Large U.K. plan sponsors are considering different approaches to collective defined contribution plan design as the U.K. government finalizes requirements for these plans.
Consultants said while the U.K. government endorsed the CDC plan design being launched by Royal Mail Group Ltd. as one that could be replicated by other companies, the government also is eager to allow other approaches that could work under the requirements proposed July 19.
Some plan sponsors want to pursue other CDC models with different accrual rates or ones that tackle intergenerational fairness differently to the design of Royal Mail’s Collective Pension Plan that is set to launch in 2022.
In the Royal Mail model, participants will receive the same amount of benefit per pay, and each year all participants will see the same benefit increases or decreases, said Simon Eagle, senior director at Willis Towers Watson PLC in London. “This approach is likely to suit some other employers who want to provide CDC pensions, but not all. Some others could want a scheme in which each member gets a contribution of the same percentage of pay, which is then converted into a CDC pension, albeit resulting in different pension levels for each member,” he said.
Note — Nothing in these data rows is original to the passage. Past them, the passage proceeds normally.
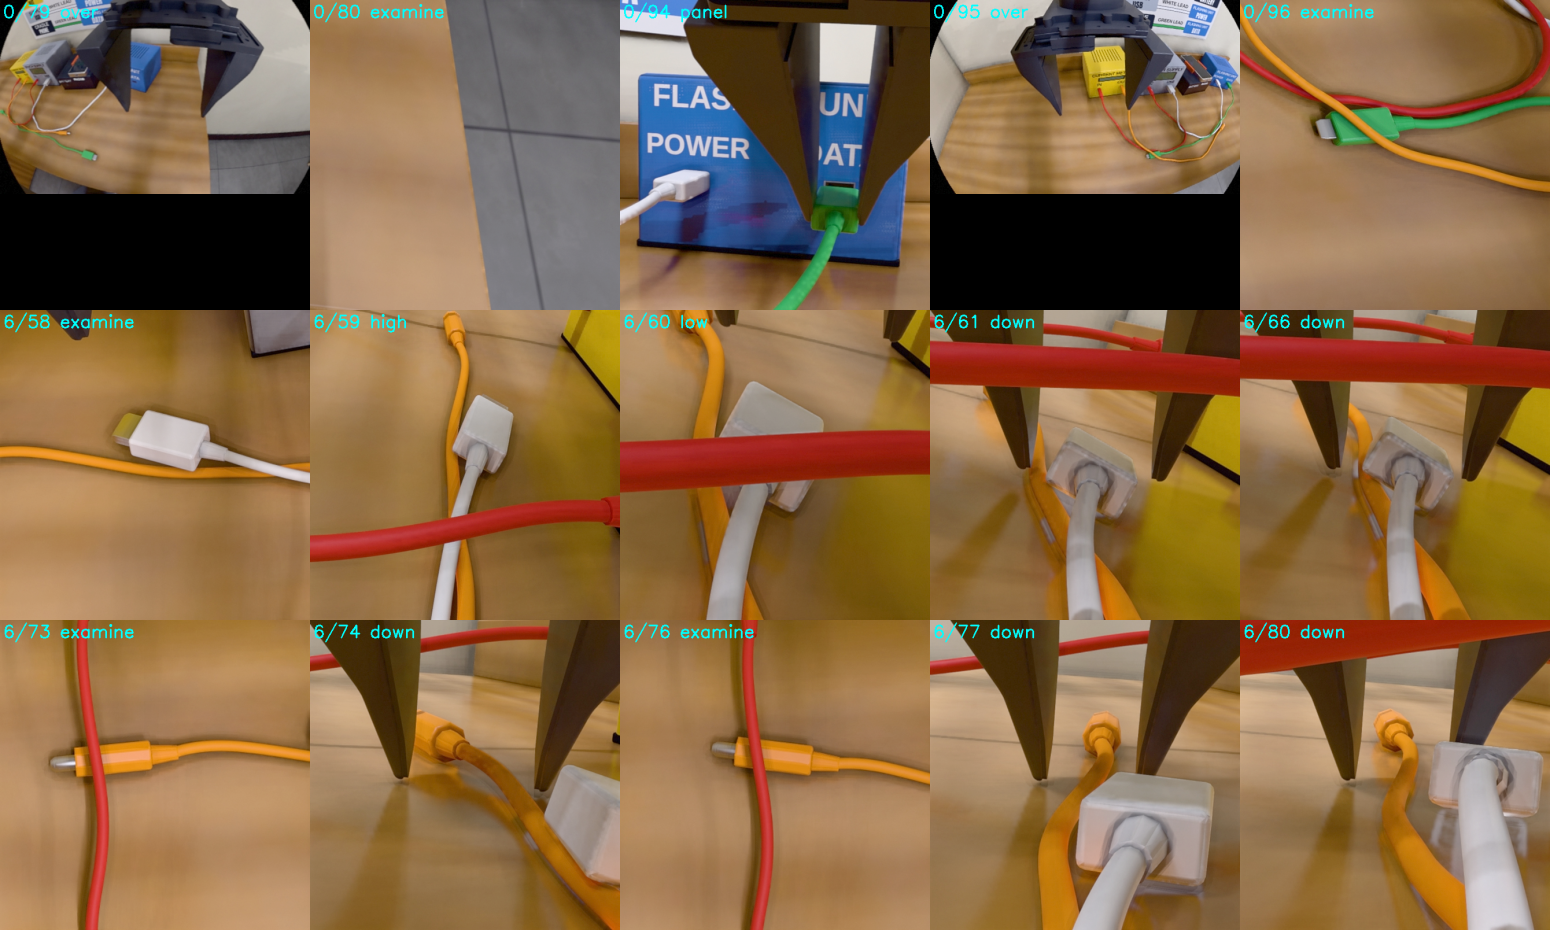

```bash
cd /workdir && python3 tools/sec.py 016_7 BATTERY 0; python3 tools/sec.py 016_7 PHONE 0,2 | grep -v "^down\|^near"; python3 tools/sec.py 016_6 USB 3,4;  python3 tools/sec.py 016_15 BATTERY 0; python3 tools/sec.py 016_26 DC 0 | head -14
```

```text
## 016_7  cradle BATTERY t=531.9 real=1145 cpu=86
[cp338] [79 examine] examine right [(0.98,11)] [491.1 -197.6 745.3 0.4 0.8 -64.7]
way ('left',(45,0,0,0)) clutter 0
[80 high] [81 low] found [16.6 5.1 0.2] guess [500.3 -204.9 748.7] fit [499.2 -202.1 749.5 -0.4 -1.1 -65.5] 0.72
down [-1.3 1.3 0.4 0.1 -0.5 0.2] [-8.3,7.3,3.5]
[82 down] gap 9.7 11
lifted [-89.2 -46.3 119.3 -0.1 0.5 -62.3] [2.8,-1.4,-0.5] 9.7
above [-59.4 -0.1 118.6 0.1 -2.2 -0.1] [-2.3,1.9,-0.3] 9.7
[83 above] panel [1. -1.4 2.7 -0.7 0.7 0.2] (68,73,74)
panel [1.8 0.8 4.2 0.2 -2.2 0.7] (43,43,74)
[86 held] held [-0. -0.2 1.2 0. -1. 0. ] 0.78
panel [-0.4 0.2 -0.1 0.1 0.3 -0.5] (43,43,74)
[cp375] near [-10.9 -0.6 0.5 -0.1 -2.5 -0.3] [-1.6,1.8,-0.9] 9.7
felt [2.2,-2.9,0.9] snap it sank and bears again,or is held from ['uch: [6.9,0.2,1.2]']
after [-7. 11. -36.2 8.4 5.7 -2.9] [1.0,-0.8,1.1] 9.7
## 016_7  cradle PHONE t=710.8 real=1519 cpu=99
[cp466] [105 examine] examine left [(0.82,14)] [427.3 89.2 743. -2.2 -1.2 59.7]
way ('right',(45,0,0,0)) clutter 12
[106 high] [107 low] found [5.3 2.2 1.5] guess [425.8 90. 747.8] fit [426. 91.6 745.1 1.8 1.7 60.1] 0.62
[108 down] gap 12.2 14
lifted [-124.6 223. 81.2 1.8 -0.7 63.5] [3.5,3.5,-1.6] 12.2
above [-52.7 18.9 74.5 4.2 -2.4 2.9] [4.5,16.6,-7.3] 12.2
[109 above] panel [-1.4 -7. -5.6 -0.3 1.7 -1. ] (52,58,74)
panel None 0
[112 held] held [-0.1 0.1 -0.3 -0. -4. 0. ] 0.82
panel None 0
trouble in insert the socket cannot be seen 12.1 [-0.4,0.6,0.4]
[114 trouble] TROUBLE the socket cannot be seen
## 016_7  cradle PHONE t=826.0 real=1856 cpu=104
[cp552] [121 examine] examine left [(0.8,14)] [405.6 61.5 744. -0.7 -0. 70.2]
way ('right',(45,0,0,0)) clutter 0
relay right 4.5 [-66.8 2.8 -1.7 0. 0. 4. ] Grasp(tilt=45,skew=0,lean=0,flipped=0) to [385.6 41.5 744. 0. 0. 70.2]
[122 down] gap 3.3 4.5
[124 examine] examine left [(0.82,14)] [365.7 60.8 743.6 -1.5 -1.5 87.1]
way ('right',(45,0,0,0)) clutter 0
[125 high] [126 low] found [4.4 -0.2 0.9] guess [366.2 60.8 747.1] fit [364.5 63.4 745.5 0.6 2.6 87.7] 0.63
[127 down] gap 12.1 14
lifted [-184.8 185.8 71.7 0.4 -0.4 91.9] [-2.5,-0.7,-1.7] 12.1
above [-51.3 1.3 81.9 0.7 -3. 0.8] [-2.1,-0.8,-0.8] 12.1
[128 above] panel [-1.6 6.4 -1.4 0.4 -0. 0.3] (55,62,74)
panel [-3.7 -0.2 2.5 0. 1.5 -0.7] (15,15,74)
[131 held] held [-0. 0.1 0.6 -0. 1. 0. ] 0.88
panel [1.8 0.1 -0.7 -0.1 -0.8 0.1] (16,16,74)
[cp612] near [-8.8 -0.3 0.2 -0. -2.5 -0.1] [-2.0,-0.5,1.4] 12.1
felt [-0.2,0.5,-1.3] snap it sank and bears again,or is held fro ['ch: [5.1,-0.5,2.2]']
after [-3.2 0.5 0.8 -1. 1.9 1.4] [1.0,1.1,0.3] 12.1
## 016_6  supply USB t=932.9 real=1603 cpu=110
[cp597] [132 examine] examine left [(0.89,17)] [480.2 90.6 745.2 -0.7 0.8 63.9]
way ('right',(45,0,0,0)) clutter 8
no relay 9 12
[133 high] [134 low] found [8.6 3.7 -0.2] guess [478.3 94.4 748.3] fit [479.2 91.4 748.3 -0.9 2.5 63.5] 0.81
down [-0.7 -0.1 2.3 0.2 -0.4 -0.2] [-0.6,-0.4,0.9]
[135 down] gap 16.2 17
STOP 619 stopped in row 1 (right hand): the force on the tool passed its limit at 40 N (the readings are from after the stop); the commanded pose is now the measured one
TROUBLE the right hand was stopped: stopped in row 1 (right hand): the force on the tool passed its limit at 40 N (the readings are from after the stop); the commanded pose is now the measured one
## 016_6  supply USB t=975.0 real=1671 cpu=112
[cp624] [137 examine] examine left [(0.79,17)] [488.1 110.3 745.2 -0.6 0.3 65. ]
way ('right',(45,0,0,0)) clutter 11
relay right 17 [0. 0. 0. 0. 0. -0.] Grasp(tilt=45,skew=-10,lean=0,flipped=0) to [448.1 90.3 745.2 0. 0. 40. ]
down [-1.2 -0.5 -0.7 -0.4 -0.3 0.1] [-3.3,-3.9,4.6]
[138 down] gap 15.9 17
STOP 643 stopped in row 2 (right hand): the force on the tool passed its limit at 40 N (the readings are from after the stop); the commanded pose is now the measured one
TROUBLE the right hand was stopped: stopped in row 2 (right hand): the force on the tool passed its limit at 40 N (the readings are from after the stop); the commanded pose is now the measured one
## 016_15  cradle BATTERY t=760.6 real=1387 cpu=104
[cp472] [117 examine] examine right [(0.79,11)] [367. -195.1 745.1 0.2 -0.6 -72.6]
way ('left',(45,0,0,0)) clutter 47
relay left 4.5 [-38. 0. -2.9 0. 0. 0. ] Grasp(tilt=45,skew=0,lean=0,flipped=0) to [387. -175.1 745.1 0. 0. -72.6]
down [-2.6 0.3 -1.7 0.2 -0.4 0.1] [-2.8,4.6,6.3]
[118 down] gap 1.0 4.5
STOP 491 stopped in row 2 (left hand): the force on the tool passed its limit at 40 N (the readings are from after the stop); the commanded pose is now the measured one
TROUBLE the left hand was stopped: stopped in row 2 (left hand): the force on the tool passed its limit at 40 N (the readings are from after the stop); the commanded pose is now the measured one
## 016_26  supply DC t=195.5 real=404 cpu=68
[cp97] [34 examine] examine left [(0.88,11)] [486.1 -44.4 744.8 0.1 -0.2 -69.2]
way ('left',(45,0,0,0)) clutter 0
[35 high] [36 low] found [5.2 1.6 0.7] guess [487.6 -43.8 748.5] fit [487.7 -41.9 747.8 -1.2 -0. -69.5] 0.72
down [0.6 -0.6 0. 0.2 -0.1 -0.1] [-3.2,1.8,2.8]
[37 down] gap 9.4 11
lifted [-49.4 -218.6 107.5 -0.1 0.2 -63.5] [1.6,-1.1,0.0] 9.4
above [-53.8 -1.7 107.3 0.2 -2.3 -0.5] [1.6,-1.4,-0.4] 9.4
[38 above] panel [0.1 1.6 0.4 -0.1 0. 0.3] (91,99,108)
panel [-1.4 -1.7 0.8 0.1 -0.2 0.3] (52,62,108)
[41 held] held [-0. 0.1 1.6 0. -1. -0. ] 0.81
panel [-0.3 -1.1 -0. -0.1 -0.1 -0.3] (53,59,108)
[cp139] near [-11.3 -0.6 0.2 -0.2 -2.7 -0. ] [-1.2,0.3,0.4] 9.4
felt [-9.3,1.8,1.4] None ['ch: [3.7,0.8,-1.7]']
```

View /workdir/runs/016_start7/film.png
“Some employers might want to share pension funding movements across employees in a different way to the Royal Mail design,” where current and future benefit increases and decreases are the same for every participant, he added.
Steven Taylor, partner at Lane Clark & Peacock LLP in London, added that many U.K. DB funds with more than a single DB plan for employees might want multiple CDC sections with different accrual rates to forestall younger participants subsidizing benefits of older participants when it comes to benefit decreases.